Meeting with John Paul and leaders of the Vatican Curia are bishops or cardinals heading national episcopal conferences in the United States, Britain, France, Italy, Belgium and North Africa, and patriarchs representing Eastern rite Catholic churches in Iraq, Lebanon, Syria and Egypt, as well as the Latin rite patriarch of Jerusalem.

John Paul will hear the delegates in turn, including Cincinnati Archbishop Daniel E. Pilarczyk, president of the U.S. Bishops’ Conference, and Chaldean Patriarch Rafael I Bidawid of Baghdad, as they assess the church’s “spiritual and material situation” in the wake of war.

During the crisis, the 68-year-old Iraqi patriarch, who heads a half-million-member church, publicly praised Iraqi President Saddam Hussein’s “just cause.”

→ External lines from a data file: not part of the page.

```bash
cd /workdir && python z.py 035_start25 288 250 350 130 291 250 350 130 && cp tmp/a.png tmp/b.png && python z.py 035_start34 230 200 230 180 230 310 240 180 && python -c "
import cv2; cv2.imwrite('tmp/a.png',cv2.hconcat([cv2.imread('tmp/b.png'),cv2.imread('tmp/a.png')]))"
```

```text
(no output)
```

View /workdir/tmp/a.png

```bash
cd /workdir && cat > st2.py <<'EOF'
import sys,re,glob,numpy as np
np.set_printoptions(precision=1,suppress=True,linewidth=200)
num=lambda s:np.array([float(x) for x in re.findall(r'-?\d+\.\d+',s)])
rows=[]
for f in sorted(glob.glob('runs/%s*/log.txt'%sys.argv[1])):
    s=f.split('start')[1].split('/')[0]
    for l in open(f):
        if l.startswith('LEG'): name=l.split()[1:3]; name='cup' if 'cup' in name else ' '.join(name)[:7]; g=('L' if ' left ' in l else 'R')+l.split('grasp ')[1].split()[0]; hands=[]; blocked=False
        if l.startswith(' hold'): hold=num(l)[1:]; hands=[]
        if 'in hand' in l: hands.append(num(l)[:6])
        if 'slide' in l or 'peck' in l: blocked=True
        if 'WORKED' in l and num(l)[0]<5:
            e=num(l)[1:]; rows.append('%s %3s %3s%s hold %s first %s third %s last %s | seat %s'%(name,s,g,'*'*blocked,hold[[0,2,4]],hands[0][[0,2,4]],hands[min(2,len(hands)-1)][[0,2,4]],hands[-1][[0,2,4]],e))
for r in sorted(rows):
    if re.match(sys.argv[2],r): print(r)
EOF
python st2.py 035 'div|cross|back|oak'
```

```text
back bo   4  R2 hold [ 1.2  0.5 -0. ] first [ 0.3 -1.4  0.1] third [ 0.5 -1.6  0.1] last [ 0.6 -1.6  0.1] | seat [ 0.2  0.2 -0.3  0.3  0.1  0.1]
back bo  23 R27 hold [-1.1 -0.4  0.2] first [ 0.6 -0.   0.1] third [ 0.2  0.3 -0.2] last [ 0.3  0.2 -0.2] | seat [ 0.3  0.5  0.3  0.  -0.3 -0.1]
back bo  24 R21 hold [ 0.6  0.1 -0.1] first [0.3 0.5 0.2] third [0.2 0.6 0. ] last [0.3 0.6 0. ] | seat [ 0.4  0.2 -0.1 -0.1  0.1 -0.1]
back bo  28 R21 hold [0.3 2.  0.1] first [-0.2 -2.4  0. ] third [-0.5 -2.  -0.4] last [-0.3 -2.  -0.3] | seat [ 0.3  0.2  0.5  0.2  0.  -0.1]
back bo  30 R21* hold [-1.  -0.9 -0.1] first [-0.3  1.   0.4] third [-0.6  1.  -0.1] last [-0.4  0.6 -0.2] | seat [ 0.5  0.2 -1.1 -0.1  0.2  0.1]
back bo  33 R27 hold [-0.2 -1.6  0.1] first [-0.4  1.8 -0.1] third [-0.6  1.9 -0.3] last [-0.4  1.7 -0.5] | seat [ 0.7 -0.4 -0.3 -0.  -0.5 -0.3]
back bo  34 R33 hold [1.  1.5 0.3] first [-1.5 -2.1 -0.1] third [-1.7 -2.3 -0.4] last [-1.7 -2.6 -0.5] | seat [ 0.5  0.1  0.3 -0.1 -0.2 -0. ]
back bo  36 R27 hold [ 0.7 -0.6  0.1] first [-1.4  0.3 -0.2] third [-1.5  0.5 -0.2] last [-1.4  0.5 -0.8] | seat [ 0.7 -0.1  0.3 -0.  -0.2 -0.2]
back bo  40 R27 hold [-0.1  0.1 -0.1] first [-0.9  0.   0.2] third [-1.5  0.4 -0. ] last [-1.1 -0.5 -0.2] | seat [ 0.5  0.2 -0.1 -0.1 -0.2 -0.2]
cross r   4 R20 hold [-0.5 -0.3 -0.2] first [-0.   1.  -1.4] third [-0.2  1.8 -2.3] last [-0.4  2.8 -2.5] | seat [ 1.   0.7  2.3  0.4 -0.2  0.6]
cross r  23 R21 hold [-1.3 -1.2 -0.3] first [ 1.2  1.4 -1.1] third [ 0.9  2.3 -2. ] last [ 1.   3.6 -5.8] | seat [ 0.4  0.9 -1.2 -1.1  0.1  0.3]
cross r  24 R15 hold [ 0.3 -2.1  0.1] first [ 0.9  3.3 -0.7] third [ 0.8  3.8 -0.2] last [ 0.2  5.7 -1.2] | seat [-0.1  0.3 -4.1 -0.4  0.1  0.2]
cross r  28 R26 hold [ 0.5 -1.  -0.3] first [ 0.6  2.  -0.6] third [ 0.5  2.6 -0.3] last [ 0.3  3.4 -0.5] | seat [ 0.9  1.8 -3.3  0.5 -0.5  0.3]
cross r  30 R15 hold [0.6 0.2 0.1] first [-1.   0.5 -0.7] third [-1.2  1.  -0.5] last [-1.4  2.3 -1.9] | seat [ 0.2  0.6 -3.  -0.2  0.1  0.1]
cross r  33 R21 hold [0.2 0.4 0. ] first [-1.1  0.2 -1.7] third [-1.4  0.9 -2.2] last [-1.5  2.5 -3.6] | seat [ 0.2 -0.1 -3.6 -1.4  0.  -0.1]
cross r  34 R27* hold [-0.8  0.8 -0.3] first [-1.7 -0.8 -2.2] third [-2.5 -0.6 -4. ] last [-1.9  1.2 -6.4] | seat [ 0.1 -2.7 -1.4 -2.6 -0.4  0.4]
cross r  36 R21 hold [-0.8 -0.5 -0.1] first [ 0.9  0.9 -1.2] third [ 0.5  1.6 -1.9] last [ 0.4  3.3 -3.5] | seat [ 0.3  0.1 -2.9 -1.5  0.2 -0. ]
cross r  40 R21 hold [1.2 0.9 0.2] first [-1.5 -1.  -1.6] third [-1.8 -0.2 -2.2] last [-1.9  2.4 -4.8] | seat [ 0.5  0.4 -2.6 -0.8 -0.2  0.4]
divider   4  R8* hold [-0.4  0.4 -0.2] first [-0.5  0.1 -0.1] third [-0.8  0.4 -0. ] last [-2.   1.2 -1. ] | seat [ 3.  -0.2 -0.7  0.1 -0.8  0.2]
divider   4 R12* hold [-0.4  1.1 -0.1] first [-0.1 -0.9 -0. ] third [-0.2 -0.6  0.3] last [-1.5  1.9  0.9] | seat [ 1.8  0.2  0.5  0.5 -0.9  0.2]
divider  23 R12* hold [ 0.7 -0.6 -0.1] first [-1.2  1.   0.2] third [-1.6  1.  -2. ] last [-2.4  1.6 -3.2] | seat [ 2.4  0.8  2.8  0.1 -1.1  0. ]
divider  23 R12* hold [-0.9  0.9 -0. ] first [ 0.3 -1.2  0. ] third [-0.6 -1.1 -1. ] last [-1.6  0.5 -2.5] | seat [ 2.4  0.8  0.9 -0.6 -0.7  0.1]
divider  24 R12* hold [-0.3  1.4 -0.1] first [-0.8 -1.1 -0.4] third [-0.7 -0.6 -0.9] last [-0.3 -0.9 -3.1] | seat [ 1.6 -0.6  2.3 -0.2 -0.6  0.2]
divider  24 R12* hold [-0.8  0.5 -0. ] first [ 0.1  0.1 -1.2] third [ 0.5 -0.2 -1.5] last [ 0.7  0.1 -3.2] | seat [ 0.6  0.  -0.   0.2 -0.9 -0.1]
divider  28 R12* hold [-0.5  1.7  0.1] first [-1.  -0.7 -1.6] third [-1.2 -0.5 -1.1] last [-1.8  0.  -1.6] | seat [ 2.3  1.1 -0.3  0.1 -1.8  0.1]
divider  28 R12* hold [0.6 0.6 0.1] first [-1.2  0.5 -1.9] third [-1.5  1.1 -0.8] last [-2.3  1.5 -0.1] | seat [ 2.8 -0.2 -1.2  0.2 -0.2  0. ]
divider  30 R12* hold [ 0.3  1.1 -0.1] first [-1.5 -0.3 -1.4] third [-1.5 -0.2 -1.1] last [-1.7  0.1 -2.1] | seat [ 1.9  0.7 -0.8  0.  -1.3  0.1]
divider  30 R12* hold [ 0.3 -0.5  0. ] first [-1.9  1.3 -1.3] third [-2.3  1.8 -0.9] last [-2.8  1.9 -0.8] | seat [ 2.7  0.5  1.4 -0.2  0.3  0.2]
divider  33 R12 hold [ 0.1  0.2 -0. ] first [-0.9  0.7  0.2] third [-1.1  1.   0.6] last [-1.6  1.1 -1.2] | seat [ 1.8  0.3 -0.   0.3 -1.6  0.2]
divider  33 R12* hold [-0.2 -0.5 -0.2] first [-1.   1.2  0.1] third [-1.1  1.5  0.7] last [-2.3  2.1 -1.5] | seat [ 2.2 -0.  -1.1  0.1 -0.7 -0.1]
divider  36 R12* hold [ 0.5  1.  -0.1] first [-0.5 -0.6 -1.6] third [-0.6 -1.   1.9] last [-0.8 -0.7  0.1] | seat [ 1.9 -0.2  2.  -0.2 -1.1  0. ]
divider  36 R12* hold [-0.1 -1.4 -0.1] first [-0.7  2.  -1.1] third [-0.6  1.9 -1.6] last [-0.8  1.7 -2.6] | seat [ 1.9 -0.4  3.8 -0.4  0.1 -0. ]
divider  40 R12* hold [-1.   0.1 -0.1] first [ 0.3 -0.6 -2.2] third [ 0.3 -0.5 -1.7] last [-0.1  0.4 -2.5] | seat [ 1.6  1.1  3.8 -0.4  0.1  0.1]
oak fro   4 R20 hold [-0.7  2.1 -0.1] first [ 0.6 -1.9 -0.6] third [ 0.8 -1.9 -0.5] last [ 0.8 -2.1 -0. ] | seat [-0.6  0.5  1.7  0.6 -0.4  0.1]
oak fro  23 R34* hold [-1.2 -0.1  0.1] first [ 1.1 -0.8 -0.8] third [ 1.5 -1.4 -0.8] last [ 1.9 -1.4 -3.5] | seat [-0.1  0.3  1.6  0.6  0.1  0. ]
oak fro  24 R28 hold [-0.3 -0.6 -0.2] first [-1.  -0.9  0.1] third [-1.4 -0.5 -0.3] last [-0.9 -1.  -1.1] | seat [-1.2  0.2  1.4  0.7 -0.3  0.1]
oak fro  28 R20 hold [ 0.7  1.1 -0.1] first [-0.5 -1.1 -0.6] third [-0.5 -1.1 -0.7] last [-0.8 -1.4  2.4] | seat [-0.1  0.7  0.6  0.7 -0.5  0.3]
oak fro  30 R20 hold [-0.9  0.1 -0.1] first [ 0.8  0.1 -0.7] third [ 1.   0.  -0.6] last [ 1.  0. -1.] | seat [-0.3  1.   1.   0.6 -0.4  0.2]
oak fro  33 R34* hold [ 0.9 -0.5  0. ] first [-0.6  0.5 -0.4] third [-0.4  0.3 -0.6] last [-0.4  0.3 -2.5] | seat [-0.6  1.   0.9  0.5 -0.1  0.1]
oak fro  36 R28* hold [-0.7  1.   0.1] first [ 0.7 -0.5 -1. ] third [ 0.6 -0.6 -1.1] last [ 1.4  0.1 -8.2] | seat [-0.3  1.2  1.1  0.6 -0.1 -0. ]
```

Speaking to reporters after a prayer meeting in Rome on Sunday, Bidawid appealed for “solidarity of all nations, especially the ones that participated in this war--which is no longer a war, it is a true genocide--and I think that they will have very heavy consciences for what they committed.”

Of Hussein, Bidawid told reporters: “I think that he in his conscience thinks that he did his duty. Therefore, I don’t think that he has the slightest intention of resigning.”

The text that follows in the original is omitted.